Woodland Vegetable Gardener
Today I get to add a new category to my blog: Vegetables. Now I have never grown vegetables, in fact, I don’t “grow” annuals at all. I grow trees. You know, Dear Diary: today I planted a 1′ stick which shall one day be a Mighty Chestnut Tree (say it in caps). I’ll get back to you in 60 years and let you know how it goes. Any annuals which appear on my woodland floor grow where they may and are free to do as they wish. I’m a woodland gardener which is a bit of a different mindset. While most gardeners think in terms of annuals, perennials and vegetables, I think in terms of canopy, understory and ground.
However I follow Lisa G’s blog over at Get in the Garden. One thing that I can say about Lisa is that she can get anyone excited about growing anything. She’s charming, friendly and has hot pink rubber boots. What’s not to like about this woman? So reading her blog, watching her grow seeds then planting up her vegetable garden has made me want to give it a shot.

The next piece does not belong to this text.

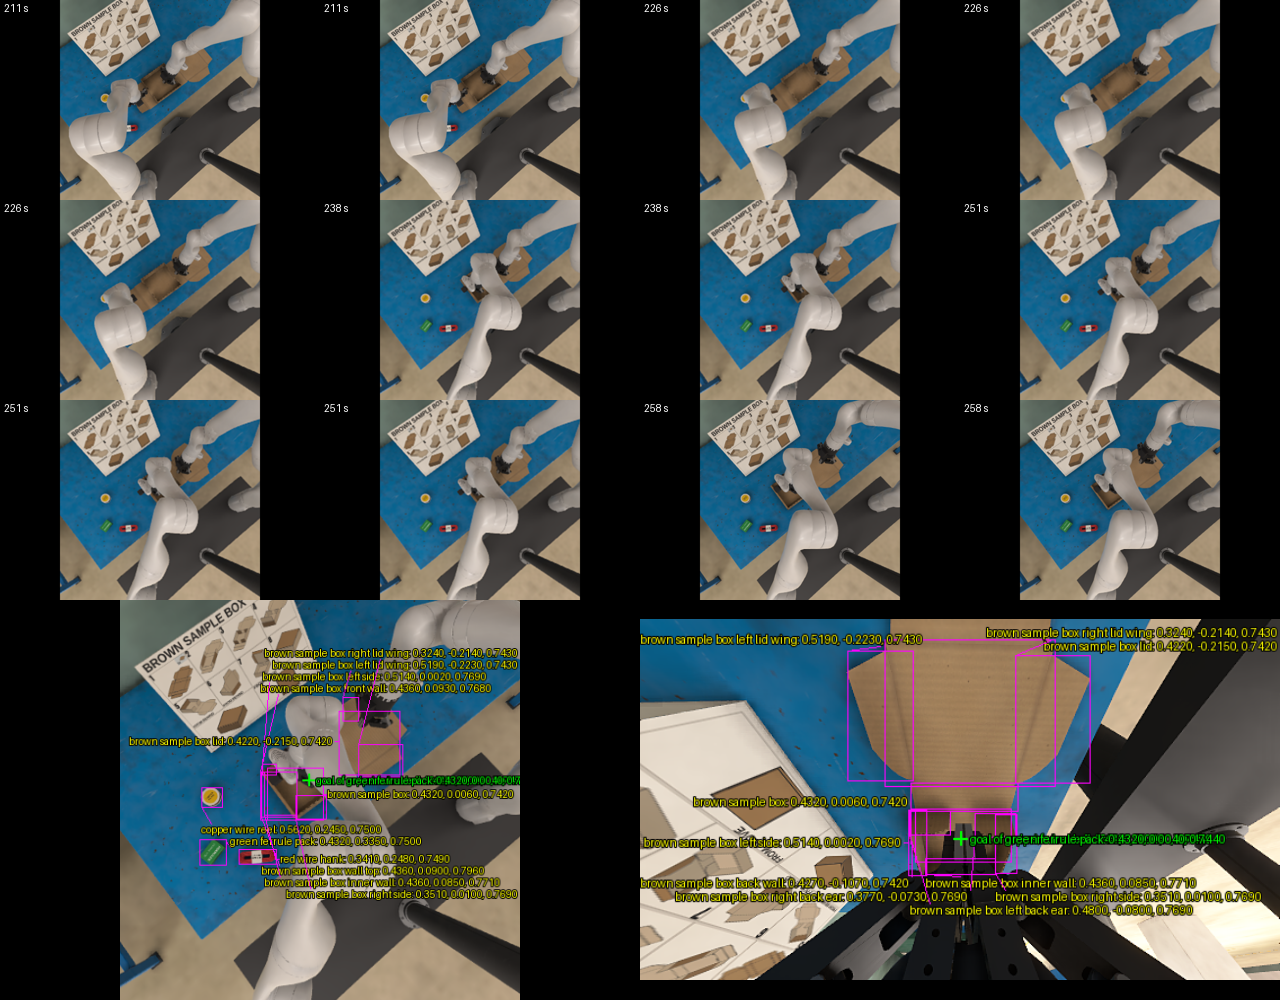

I do live with someone who knows vegetable growing. The Beau is a Guy’s Guy and grows tomatoes but I admit they alarm me a tad. I’m not used to things growing so freaking fast. You can hear them reaching and expanding at night even over the deafening sound of the cicadas. When I go outside in the morning and see that those tomatoes have grown a foot, it catches my attention. I’m from the land of kudzu, the plant that ate the south, so anything that grows that fast is scary. Yes a plant can smother your entire house over night and consume all occupants, it’s all very Stephen King and real. I keep the dogs away from the tomatoes.
So here begins my adventures as a woodland vegetable gardener. I started by studying Square Foot Gardener and figuring out what sort of space I was going to need as I’m sun challenged. That comes with the woods. I have canopy and canopy is a fickle thing – where there is sun one day, it can be gone the next. It is is an ever changing element. I realized that I was going to have to grow vegetables in patches in my forest where the canopy breaks a bit.
Still I want to try vegetables. The Beau, who knows a lot more about the topic than I do, advised that I’m “going to have to think out of the box on this one.” I’m thinking this means that I’ll be growing pole beans up the trunk of that huge eastern red cedar in the clearing.